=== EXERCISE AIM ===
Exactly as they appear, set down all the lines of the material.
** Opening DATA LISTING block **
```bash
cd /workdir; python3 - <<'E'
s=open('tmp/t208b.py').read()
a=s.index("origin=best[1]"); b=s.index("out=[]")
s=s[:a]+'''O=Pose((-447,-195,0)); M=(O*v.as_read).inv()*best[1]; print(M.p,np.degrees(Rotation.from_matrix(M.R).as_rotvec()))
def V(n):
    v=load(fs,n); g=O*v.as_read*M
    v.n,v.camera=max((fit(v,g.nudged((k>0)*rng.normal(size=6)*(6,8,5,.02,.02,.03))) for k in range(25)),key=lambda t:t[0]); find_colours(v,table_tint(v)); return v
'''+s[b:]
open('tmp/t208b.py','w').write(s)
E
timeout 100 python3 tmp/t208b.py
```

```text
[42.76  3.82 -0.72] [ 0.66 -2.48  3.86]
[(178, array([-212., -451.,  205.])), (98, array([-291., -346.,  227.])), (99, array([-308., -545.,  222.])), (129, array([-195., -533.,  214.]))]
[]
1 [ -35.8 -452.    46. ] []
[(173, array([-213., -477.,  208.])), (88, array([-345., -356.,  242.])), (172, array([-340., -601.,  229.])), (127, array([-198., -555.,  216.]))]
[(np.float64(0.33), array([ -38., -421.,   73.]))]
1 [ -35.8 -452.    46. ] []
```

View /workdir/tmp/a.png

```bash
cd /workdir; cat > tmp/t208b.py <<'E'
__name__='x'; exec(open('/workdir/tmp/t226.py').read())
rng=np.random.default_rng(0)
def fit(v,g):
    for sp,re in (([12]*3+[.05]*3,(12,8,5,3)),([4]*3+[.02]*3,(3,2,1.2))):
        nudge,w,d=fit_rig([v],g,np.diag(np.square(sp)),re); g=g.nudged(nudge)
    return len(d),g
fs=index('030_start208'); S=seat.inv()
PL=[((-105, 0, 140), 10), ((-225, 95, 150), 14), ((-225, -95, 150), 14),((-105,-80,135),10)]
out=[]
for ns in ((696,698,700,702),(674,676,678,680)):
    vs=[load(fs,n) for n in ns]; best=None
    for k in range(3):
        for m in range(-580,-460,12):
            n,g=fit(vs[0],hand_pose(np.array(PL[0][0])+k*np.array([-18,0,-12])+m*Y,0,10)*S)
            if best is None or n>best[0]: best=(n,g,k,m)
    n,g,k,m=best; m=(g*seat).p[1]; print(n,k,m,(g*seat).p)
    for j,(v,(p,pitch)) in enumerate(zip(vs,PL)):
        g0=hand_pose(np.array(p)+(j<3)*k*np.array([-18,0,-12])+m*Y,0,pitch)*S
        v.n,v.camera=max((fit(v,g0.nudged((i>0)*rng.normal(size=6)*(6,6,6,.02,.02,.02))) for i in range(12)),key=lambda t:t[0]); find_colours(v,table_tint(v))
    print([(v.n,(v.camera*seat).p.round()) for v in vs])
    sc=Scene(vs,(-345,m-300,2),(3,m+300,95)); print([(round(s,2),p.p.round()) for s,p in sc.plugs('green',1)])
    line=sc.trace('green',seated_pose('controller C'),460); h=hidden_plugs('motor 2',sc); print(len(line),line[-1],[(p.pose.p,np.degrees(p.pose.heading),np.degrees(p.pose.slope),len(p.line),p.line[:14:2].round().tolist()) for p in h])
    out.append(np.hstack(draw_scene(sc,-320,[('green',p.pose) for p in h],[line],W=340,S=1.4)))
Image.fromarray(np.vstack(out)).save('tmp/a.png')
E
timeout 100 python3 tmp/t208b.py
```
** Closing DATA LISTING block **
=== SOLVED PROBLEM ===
```bash
cd /workdir; python3 - <<'E'
s=open('tmp/t208b.py').read()
a=s.index("origin=best[1]"); b=s.index("out=[]")
s=s[:a]+'''O=Pose((-447,-195,0)); M=(O*v.as_read).inv()*best[1]; print(M.p,np.degrees(Rotation.from_matrix(M.R).as_rotvec()))
def V(n):
    v=load(fs,n); g=O*v.as_read*M
    v.n,v.camera=max((fit(v,g.nudged((k>0)*rng.normal(size=6)*(6,8,5,.02,.02,.03))) for k in range(25)),key=lambda t:t[0]); find_colours(v,table_tint(v)); return v
'''+s[b:]
open('tmp/t208b.py','w').write(s)
E
timeout 100 python3 tmp/t208b.py
```

```text
[42.76  3.82 -0.72] [ 0.66 -2.48  3.86]
[(178, array([-212., -451.,  205.])), (98, array([-291., -346.,  227.])), (99, array([-308., -545.,  222.])), (129, array([-195., -533.,  214.]))]
[]
1 [ -35.8 -452.    46. ] []
[(173, array([-213., -477.,  208.])), (88, array([-345., -356.,  242.])), (172, array([-340., -601.,  229.])), (127, array([-198., -555.,  216.]))]
[(np.float64(0.33), array([ -38., -421.,   73.]))]
1 [ -35.8 -452.    46. ] []
```

View /workdir/tmp/a.png

```bash
cd /workdir; cat > tmp/t208b.py <<'E'
__name__='x'; exec(open('/workdir/tmp/t226.py').read())
rng=np.random.default_rng(0)
def fit(v,g):
    for sp,re in (([12]*3+[.05]*3,(12,8,5,3)),([4]*3+[.02]*3,(3,2,1.2))):
        nudge,w,d=fit_rig([v],g,np.diag(np.square(sp)),re); g=g.nudged(nudge)
    return len(d),g
fs=index('030_start208'); S=seat.inv()
PL=[((-105, 0, 140), 10), ((-225, 95, 150), 14), ((-225, -95, 150), 14),((-105,-80,135),10)]
out=[]
for ns in ((696,698,700,702),(674,676,678,680)):
    vs=[load(fs,n) for n in ns]; best=None
    for k in range(3):
        for m in range(-580,-460,12):
            n,g=fit(vs[0],hand_pose(np.array(PL[0][0])+k*np.array([-18,0,-12])+m*Y,0,10)*S)
            if best is None or n>best[0]: best=(n,g,k,m)
    n,g,k,m=best; m=(g*seat).p[1]; print(n,k,m,(g*seat).p)
    for j,(v,(p,pitch)) in enumerate(zip(vs,PL)):
        g0=hand_pose(np.array(p)+(j<3)*k*np.array([-18,0,-12])+m*Y,0,pitch)*S
        v.n,v.camera=max((fit(v,g0.nudged((i>0)*rng.normal(size=6)*(6,6,6,.02,.02,.02))) for i in range(12)),key=lambda t:t[0]); find_colours(v,table_tint(v))
    print([(v.n,(v.camera*seat).p.round()) for v in vs])
    sc=Scene(vs,(-345,m-300,2),(3,m+300,95)); print([(round(s,2),p.p.round()) for s,p in sc.plugs('green',1)])
    line=sc.trace('green',seated_pose('controller C'),460); h=hidden_plugs('motor 2',sc); print(len(line),line[-1],[(p.pose.p,np.degrees(p.pose.heading),np.degrees(p.pose.slope),len(p.line),p.line[:14:2].round().tolist()) for p in h])
    out.append(np.hstack(draw_scene(sc,-320,[('green',p.pose) for p in h],[line],W=340,S=1.4)))
Image.fromarray(np.vstack(out)).save('tmp/a.png')
E
timeout 100 python3 tmp/t208b.py
```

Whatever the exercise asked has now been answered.